Monday, July 31, 2006

Is this my life? Where?

I just slept for fourteen hours straight. It's official now. I used to eat and sleep and work (not in that order) and now it's down to just sleeping and working. (Well, I did do my one minute number on a Clif bar during rounds yesterday morning, and then inhaled yogurt on my drive home--more to keep me awake than anything else). I'll ask it again, who lives like this?!?

My schedule this month is ridiculous. On call nights I am up most if not all of the night, so that's 30 plus hours without sleep. This last call I got the 2 am admission and could barely remember what questions to ask. Fortunately she was stable and we could sort her out in the morning (a little more anyway, she's actually really complicated and interesting: 14 year old girl with acute onset vertigo and hearing loss after a whistle was blown right next to her ear while playing soccer).

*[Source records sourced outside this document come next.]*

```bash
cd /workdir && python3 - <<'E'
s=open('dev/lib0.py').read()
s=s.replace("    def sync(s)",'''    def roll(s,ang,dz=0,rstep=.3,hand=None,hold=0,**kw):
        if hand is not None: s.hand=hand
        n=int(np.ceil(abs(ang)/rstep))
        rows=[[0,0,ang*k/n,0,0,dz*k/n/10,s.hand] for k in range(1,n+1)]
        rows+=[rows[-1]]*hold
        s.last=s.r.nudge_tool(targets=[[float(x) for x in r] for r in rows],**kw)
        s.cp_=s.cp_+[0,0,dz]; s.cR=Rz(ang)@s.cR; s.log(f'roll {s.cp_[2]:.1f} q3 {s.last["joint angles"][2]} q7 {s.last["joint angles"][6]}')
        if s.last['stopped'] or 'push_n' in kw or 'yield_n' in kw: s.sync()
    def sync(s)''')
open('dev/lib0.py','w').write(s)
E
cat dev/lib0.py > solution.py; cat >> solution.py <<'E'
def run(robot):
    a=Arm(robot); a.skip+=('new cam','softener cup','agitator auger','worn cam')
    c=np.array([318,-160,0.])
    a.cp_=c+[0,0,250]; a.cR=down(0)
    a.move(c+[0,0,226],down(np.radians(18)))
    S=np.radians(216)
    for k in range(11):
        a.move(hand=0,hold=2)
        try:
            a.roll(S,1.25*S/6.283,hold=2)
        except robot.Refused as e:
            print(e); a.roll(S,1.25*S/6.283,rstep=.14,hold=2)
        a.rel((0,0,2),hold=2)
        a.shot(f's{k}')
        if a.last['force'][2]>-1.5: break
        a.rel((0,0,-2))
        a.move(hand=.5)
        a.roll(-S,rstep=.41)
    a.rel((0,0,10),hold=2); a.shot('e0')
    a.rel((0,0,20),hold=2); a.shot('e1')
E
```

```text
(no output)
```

What really slowed me down this last call was having three med students working on most of my patients. It's nice when you have med students to write progress notes and it's actually great to be able to teach them a lot, but they are not as fast as I would be by myself (understandably) so it takes longer to get everything done. Which is okay.

Got to do the lumbar puncture this call again, too. Went much better than last time. We got in with only two tries. That little baby is interesting, too. She's only 15 days old and has this huge hard lump behind her right jaw. She has persist ant fevers and on CT the following day it looked like an abscess, so we're pretty sure that's what it is. But the real questions is why does this 15 day old have an abscess there at all? ENT was going to see if they could drain it either today or yesterday. The mom lives way far away and has no money or phone. The last time she called in she was at the bus station about three hours away, hopefully she'll be there when I get in this morning.

That's the other thing that cuts into my lifetime: on non-call days, we have to go in at 6 am and stay until 6 pm...everyday! In medical school once we were done with our patients for the day, we checked on to the on-call team and left, but not here. That is really a hard part. I really am the the hospital all the time. And up for admissions all the time. If I were in charge of the world, I'd change things around at the hospital schedule and systems level.

One of my other parents would agree with me, she's frustrated because her son can't get anything down on Sunday and she isn't included in rounds. I know that is hard. Plus he's pretty sick with HUS and just past the peak of his acute renal failure. He's miserable and, as a parent, she hates it and feels powerless. And, frankly, the way the system is at the hospital, we don't do much to help. In Cincinnati, we did "family centered" rounding, with the attending and the whole team AND, imagine this, the family present, so everything could be discussed at once and there wasn't a bunch of running around and having to check with this person or that person. It was all right there. The families loved it.

I could go on, but guess what? I have to get to work. I'm rounding on twice as many patients this morning because the other intern on the team has a day off. That's sixteen patients to see (when I don't know half of them very well) in one hour and fifteen minutes. It's impossible; I've already accepted that. I'll just do my best.